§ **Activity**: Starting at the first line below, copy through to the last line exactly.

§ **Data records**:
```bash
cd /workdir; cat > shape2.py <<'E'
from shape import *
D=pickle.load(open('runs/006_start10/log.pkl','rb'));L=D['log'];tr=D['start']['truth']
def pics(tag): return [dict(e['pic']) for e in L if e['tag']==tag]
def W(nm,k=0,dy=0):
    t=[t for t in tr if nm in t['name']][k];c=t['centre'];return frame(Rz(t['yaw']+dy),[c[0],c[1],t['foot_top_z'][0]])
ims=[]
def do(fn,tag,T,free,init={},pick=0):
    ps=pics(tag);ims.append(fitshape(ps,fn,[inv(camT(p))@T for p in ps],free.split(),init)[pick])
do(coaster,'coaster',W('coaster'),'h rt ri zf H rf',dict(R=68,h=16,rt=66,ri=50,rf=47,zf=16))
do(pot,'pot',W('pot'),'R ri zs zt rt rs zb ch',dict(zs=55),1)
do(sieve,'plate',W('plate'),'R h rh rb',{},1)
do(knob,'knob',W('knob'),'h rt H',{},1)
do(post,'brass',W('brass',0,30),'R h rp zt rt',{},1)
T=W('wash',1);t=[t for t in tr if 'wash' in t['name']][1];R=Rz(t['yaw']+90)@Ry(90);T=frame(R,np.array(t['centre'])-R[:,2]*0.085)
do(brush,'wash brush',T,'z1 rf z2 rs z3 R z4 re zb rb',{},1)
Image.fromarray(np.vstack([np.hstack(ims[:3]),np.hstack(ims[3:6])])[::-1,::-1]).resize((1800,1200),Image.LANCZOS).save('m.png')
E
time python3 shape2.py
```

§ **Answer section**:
```bash
cd /workdir; cat > shape2.py <<'E'
from shape import *
D=pickle.load(open('runs/006_start10/log.pkl','rb'));L=D['log'];tr=D['start']['truth']
def pics(tag): return [dict(e['pic']) for e in L if e['tag']==tag]
def W(nm,k=0,dy=0):
    t=[t for t in tr if nm in t['name']][k];c=t['centre'];return frame(Rz(t['yaw']+dy),[c[0],c[1],t['foot_top_z'][0]])
ims=[]
def do(fn,tag,T,free,init={},pick=0):
    ps=pics(tag);ims.append(fitshape(ps,fn,[inv(camT(p))@T for p in ps],free.split(),init)[pick])
do(coaster,'coaster',W('coaster'),'h rt ri zf H rf',dict(R=68,h=16,rt=66,ri=50,rf=47,zf=16))
do(pot,'pot',W('pot'),'R ri zs zt rt rs zb ch',dict(zs=55),1)
do(sieve,'plate',W('plate'),'R h rh rb',{},1)
do(knob,'knob',W('knob'),'h rt H',{},1)
do(post,'brass',W('brass',0,30),'R h rp zt rt',{},1)
T=W('wash',1);t=[t for t in tr if 'wash' in t['name']][1];R=Rz(t['yaw']+90)@Ry(90);T=frame(R,np.array(t['centre'])-R[:,2]*0.085)
do(brush,'wash brush',T,'z1 rf z2 rs z3 R z4 re zb rb',{},1)
Image.fromarray(np.vstack([np.hstack(ims[:3]),np.hstack(ims[3:6])])[::-1,::-1]).resize((1800,1200),Image.LANCZOS).save('m.png')
E
time python3 shape2.py
```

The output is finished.